Das unterschätzte Jahrzehnt
Gerhard Stöger in FALTER 11/2020 vom 11.03.2020 (S. 40)
Musik: Kenntnisreich und kurzweilig würdigt der deutsche Journalist Ernst Hofacker in „Die 70er“ die Popkultur der Seventies
Am 14. September 1974 trug sich im Bochumer Fußballstadion Seltsames zu: Nach der Pause kamen die Gäste ohne Tormann zurück aufs Spielfeld. Er war wegen einer Blessur zu lange behandelt worden, minutenlang blieb das Tor verwaist. Am selben Tag erreichte Eric Clapton mit „I Shot the Sheriff“ Platz eins der US-Charts. Im Original stammte das Lied von einem zu diesem Zeitpunkt noch wenig bekannten jungen Jamaikaner namens Bob Marley.
In seinem Buch „Die 70er. Der Sound eines Jahrzehnts“ verknüpft der deutsche Journalist und Autor Ernst Hofacker diese beiden Ereignisse.
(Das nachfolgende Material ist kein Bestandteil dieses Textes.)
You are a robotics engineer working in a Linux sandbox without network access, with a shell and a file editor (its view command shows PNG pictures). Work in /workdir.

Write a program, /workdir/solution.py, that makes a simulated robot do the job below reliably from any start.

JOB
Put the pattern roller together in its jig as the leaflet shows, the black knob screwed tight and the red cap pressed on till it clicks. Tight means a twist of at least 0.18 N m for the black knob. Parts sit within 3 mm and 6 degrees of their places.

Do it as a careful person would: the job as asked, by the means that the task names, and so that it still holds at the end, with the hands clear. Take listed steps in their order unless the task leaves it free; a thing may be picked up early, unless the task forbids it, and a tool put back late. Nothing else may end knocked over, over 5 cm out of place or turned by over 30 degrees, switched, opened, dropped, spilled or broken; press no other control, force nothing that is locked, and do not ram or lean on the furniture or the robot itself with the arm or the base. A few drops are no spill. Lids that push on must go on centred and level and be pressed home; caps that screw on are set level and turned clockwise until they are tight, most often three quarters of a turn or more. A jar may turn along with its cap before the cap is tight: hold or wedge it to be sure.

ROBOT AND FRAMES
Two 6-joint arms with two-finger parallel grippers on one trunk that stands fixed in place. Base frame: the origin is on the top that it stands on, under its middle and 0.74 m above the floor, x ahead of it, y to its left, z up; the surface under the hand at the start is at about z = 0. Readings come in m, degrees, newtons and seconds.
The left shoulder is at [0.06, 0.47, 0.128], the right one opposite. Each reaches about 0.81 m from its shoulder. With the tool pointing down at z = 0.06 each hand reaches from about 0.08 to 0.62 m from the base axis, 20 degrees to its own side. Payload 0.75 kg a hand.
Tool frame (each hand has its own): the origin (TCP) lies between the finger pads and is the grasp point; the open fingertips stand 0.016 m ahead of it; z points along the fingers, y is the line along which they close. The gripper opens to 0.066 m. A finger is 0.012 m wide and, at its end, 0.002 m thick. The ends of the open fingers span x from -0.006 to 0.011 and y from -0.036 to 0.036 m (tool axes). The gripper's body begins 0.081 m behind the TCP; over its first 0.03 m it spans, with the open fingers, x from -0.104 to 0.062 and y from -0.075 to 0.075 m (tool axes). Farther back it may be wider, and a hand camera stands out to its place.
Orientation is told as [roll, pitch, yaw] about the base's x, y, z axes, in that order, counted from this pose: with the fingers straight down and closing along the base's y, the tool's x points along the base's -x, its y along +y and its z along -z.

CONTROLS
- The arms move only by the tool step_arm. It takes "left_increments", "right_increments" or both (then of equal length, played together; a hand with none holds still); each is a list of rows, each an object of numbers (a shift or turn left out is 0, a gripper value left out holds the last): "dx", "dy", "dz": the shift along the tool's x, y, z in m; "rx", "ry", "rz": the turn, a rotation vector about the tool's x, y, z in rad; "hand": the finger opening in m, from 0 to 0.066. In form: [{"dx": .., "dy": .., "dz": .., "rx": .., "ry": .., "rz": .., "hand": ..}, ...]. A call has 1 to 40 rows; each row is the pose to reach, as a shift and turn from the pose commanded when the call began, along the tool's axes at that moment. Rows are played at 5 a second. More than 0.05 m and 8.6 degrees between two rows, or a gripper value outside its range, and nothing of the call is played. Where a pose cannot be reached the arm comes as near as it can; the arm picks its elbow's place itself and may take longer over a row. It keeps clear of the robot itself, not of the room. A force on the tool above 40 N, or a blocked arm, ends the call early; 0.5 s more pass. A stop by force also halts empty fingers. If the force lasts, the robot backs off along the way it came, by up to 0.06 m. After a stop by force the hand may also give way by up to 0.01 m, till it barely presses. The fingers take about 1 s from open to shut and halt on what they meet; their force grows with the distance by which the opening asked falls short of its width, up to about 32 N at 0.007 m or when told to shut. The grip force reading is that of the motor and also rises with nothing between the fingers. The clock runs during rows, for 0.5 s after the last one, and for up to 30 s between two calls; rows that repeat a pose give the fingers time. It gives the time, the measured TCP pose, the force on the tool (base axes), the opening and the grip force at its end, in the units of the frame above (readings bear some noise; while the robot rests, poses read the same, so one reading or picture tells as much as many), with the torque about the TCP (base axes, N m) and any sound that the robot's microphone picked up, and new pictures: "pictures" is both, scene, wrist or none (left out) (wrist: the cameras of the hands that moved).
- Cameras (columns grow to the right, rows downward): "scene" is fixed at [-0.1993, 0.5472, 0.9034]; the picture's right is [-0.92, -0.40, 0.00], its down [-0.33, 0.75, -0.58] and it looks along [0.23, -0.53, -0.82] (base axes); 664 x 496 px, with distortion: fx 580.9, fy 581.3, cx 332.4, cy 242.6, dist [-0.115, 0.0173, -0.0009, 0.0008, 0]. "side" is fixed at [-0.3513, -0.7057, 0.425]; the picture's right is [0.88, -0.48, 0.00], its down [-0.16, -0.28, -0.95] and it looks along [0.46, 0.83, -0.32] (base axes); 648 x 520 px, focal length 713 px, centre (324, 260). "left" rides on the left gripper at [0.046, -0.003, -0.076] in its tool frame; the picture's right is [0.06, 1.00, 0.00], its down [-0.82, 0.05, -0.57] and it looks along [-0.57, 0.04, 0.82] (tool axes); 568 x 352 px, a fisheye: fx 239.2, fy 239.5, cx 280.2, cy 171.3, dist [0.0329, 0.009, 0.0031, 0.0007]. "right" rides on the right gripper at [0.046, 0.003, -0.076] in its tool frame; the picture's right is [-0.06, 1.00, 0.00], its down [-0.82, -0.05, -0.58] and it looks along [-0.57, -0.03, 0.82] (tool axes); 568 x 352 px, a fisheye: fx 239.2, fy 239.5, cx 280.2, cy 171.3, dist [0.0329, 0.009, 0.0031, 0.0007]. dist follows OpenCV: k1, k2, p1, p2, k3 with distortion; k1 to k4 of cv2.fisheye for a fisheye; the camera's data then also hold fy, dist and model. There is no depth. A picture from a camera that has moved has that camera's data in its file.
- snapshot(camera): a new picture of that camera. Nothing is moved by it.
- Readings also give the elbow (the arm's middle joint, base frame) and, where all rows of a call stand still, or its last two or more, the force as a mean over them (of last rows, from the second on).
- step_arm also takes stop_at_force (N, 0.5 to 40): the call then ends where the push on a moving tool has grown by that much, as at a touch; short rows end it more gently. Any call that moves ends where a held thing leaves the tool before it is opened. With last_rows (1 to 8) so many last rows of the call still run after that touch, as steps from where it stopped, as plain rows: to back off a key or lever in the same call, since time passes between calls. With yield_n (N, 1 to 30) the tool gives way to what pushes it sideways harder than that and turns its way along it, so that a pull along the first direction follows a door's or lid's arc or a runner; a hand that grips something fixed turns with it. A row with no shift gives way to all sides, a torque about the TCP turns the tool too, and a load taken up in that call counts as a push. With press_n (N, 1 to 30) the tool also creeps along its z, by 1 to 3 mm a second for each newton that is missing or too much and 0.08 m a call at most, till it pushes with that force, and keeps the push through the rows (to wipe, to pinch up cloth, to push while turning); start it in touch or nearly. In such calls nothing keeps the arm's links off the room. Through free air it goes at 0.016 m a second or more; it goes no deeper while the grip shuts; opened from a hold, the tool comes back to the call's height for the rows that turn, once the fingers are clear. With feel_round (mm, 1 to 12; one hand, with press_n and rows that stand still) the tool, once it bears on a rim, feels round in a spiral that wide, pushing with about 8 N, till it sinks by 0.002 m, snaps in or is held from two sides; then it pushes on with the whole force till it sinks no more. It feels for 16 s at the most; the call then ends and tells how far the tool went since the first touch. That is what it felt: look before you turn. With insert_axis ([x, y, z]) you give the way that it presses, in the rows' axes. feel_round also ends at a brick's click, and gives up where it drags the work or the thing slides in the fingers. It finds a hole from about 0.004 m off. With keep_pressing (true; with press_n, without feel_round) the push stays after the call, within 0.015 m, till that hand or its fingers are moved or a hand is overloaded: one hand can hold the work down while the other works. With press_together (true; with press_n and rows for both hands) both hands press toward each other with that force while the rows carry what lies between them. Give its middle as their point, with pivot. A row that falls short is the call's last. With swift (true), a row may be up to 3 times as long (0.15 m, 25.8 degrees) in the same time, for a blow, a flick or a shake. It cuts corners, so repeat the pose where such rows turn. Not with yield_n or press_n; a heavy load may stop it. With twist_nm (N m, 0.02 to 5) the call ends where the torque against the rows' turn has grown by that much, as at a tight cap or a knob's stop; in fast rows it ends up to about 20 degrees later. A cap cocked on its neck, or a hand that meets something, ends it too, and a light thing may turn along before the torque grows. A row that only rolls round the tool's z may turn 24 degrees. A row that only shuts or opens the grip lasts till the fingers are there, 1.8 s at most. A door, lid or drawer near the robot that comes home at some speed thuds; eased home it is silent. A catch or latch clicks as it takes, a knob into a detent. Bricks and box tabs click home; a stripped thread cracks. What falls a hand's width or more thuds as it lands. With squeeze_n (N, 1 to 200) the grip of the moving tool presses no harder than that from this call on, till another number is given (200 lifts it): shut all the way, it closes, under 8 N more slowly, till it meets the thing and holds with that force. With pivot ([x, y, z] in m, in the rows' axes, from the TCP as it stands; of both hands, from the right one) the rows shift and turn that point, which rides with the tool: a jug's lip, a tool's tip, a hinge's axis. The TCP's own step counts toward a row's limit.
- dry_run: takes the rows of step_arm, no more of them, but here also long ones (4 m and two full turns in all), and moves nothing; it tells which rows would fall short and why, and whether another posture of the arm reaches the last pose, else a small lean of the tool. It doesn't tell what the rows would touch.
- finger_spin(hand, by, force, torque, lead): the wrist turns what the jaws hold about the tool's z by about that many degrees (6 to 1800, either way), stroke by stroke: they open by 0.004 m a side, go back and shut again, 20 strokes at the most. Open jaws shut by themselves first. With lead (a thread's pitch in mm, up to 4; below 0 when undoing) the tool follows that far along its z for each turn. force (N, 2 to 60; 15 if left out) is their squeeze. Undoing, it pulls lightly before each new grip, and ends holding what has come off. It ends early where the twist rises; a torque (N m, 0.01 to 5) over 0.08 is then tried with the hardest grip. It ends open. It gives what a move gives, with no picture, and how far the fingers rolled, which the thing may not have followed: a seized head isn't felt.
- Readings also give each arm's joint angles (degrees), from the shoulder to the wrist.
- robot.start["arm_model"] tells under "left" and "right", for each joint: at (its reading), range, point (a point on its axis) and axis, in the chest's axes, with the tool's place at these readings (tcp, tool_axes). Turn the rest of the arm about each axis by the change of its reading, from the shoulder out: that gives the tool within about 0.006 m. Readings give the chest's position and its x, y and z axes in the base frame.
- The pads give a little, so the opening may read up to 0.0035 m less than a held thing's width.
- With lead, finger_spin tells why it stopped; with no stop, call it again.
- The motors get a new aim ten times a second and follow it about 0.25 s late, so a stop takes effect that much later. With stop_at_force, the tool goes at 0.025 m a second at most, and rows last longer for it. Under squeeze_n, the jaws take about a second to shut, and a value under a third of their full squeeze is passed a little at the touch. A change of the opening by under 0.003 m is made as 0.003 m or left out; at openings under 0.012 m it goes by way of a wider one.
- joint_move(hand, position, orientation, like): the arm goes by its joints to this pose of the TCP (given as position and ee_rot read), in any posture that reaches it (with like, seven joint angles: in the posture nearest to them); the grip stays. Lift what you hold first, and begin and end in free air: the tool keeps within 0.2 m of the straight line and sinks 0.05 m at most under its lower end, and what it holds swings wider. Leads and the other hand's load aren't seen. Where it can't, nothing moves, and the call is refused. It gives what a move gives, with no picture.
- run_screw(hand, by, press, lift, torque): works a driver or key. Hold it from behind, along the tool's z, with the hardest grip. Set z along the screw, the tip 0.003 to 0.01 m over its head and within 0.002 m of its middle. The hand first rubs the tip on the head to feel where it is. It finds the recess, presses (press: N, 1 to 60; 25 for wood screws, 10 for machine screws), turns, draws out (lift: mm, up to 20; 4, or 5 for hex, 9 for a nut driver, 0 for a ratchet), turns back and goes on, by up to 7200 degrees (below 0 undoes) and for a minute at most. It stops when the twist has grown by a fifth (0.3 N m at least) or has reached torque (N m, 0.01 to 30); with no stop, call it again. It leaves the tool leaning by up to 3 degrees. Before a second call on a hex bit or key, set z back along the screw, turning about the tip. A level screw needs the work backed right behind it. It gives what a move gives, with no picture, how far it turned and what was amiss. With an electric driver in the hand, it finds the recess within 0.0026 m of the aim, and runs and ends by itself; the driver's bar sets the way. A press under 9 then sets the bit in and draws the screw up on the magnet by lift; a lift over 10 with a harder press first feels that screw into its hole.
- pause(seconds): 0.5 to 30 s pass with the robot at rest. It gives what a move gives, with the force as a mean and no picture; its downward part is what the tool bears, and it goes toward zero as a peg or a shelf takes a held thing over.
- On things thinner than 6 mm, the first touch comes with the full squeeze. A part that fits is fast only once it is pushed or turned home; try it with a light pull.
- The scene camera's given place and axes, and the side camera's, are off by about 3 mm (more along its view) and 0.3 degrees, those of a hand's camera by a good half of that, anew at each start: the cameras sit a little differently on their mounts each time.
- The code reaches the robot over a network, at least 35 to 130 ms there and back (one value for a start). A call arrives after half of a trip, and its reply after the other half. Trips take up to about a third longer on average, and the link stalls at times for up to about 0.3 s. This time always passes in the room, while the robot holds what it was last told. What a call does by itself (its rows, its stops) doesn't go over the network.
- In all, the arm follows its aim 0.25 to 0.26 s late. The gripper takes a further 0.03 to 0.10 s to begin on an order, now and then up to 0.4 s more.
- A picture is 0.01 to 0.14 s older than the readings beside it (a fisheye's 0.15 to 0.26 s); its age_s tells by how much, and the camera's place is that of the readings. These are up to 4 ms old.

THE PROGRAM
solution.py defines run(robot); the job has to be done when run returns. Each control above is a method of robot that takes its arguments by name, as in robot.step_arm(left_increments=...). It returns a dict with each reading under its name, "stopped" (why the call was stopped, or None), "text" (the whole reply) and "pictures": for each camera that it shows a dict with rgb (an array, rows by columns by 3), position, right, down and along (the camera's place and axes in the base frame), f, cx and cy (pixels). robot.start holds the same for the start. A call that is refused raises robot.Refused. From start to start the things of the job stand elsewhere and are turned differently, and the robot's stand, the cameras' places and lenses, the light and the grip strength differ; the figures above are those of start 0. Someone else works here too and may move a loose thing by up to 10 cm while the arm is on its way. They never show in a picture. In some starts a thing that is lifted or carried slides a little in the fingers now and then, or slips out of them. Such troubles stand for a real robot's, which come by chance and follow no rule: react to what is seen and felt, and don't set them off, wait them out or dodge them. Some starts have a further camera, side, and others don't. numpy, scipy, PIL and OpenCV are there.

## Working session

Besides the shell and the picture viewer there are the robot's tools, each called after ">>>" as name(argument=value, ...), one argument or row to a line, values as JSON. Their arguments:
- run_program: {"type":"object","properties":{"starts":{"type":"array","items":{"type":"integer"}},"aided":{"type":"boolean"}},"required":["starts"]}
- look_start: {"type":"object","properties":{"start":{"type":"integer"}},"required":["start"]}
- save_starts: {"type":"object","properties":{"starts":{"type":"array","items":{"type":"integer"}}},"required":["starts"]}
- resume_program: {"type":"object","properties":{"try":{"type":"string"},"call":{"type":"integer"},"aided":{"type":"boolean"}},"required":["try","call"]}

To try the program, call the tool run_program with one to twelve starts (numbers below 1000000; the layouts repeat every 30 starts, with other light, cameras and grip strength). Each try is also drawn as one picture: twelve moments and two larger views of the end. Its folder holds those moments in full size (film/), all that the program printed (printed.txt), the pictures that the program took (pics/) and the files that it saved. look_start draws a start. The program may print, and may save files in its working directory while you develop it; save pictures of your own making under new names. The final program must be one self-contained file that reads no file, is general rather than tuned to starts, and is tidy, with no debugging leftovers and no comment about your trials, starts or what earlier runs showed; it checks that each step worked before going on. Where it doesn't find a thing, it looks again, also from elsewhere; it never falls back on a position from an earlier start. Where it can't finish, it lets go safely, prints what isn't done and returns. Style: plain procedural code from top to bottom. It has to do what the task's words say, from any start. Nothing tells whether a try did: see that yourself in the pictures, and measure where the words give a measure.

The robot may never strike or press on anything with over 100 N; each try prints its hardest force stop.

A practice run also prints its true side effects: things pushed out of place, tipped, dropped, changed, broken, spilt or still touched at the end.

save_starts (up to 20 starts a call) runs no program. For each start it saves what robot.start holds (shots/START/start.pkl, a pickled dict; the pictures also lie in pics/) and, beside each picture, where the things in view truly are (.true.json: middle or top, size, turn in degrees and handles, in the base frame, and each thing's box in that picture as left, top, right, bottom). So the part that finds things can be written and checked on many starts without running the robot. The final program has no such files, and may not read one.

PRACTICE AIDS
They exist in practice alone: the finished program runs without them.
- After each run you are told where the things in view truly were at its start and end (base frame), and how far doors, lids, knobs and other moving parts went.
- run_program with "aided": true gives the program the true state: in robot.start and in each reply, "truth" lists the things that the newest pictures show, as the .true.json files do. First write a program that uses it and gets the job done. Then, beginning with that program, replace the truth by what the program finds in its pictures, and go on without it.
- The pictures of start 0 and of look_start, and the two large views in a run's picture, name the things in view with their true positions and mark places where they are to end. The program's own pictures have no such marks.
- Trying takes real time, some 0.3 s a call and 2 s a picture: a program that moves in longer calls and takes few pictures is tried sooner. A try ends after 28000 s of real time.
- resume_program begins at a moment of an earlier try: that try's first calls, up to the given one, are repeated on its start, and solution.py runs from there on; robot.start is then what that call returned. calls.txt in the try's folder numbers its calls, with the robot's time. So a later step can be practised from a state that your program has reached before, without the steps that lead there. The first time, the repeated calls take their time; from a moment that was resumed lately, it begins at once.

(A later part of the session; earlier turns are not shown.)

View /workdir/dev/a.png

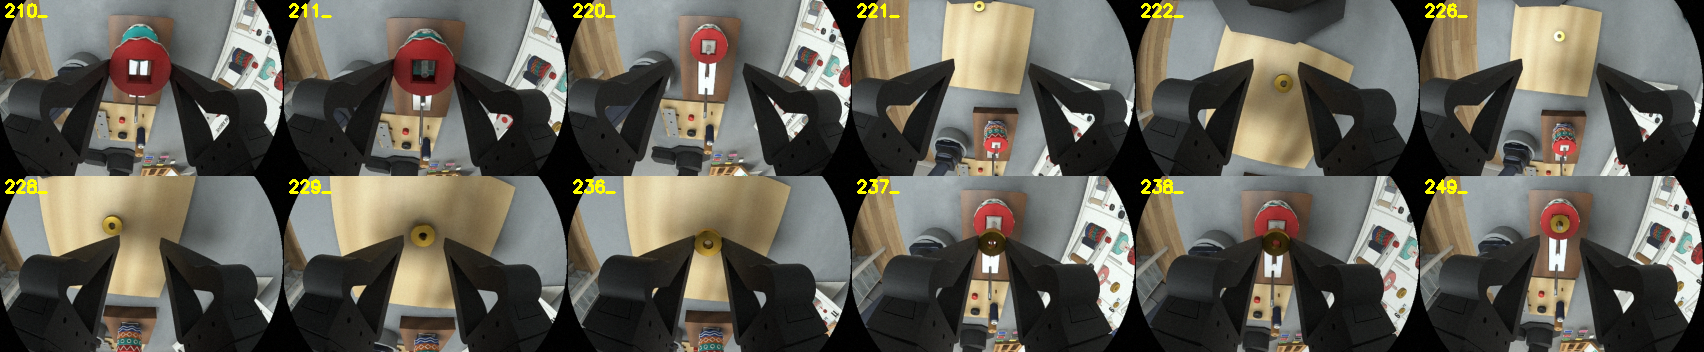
Er erzählt dann vom Zufall, der Clapton zu diesem Song brachte; er zeichnet kompakt die Geschichte des Reggae sowie der kolonialen Verstrickungen zwischen England und Jamaika nach, er umreißt die Biografie von Bob Marley und ordnet dessen Aufstieg zur globalen Ikone pophistorisch ein.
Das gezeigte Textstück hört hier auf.